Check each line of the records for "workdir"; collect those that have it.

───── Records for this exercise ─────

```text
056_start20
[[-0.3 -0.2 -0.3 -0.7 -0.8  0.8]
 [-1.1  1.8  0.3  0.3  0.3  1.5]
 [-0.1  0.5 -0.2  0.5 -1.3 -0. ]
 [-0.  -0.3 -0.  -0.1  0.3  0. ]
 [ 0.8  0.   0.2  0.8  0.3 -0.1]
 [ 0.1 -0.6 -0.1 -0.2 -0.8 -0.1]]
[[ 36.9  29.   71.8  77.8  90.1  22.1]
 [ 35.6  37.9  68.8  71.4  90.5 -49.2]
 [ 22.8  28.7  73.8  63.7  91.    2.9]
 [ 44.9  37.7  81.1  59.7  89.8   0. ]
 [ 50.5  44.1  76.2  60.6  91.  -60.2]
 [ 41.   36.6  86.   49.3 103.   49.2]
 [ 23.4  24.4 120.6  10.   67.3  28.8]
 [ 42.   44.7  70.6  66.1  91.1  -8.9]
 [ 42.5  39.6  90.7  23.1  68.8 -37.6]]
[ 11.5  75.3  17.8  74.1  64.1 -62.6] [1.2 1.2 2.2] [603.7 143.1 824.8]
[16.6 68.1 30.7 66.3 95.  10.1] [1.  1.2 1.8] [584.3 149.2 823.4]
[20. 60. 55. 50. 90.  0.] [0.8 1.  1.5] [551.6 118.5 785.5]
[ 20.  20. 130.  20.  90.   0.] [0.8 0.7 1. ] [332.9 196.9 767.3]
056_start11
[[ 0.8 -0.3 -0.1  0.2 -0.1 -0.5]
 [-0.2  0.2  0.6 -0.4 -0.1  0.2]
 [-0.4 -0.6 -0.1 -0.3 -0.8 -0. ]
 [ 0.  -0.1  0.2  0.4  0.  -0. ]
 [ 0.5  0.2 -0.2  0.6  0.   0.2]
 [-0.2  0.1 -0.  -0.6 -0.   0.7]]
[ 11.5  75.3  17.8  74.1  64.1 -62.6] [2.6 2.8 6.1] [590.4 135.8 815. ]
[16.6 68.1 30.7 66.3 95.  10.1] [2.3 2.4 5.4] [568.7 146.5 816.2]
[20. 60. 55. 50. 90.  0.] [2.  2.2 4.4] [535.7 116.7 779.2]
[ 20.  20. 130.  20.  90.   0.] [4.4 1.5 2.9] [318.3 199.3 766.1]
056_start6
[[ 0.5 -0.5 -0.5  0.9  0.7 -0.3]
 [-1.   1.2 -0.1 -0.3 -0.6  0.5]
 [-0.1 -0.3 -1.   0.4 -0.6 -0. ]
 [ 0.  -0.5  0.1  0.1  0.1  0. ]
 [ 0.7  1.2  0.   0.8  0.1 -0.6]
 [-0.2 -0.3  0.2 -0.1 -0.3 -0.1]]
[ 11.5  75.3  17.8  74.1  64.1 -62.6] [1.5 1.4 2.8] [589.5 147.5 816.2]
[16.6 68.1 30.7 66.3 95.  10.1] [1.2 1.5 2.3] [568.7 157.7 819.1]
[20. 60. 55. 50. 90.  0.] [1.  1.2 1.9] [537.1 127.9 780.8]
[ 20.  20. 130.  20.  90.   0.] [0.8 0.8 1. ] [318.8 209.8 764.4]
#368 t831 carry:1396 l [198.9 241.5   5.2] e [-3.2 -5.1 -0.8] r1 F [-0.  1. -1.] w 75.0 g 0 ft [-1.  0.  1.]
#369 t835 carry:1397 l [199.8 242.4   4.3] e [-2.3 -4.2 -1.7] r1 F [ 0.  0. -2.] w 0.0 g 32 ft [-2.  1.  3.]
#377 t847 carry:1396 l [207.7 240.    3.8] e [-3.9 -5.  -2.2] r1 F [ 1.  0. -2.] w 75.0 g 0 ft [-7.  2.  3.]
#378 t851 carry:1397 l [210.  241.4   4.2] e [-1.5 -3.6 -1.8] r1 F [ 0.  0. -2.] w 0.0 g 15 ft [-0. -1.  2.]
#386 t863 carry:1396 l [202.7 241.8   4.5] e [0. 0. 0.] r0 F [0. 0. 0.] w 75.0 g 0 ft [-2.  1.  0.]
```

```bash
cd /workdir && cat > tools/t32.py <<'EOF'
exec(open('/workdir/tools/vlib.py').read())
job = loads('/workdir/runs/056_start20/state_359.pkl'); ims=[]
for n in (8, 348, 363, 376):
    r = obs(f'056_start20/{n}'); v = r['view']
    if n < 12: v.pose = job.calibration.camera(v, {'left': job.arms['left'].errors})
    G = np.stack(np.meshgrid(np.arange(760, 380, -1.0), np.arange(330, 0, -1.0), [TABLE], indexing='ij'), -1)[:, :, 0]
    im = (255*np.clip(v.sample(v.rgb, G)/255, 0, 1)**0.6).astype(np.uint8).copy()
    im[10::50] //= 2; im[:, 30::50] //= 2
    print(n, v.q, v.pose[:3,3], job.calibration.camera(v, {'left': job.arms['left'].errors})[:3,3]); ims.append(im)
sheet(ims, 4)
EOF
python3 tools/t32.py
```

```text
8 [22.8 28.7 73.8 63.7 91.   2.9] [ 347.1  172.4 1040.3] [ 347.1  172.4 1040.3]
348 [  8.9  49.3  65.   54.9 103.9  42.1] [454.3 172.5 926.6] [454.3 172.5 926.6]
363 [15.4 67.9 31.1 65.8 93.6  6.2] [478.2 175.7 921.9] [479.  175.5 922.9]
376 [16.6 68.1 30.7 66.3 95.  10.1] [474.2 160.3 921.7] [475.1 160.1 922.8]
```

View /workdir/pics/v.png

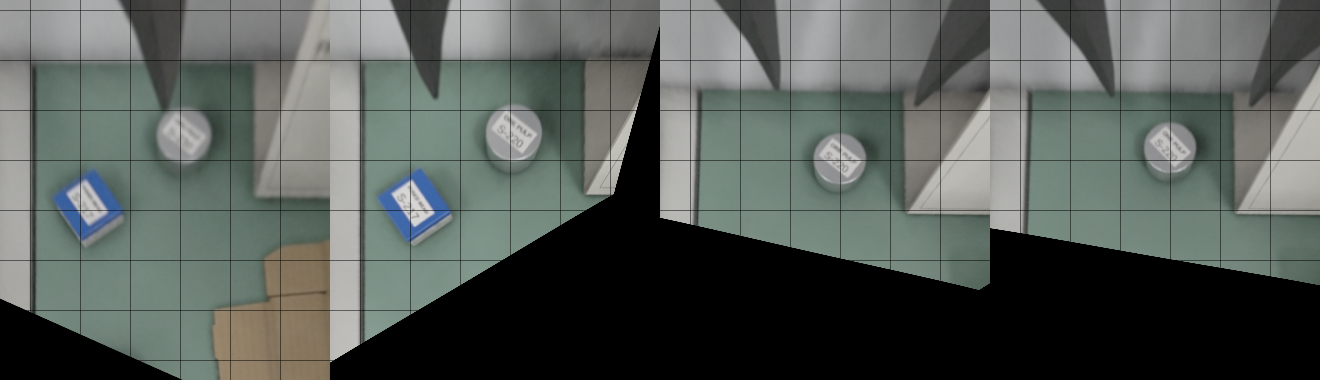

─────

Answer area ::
cd /workdir && cat > tools/t32.py <<'EOF'
exec(open('/workdir/tools/vlib.py').read())
job = loads('/workdir/runs/056_start20/state_359.pkl'); ims=[]
View /workdir/pics/v.png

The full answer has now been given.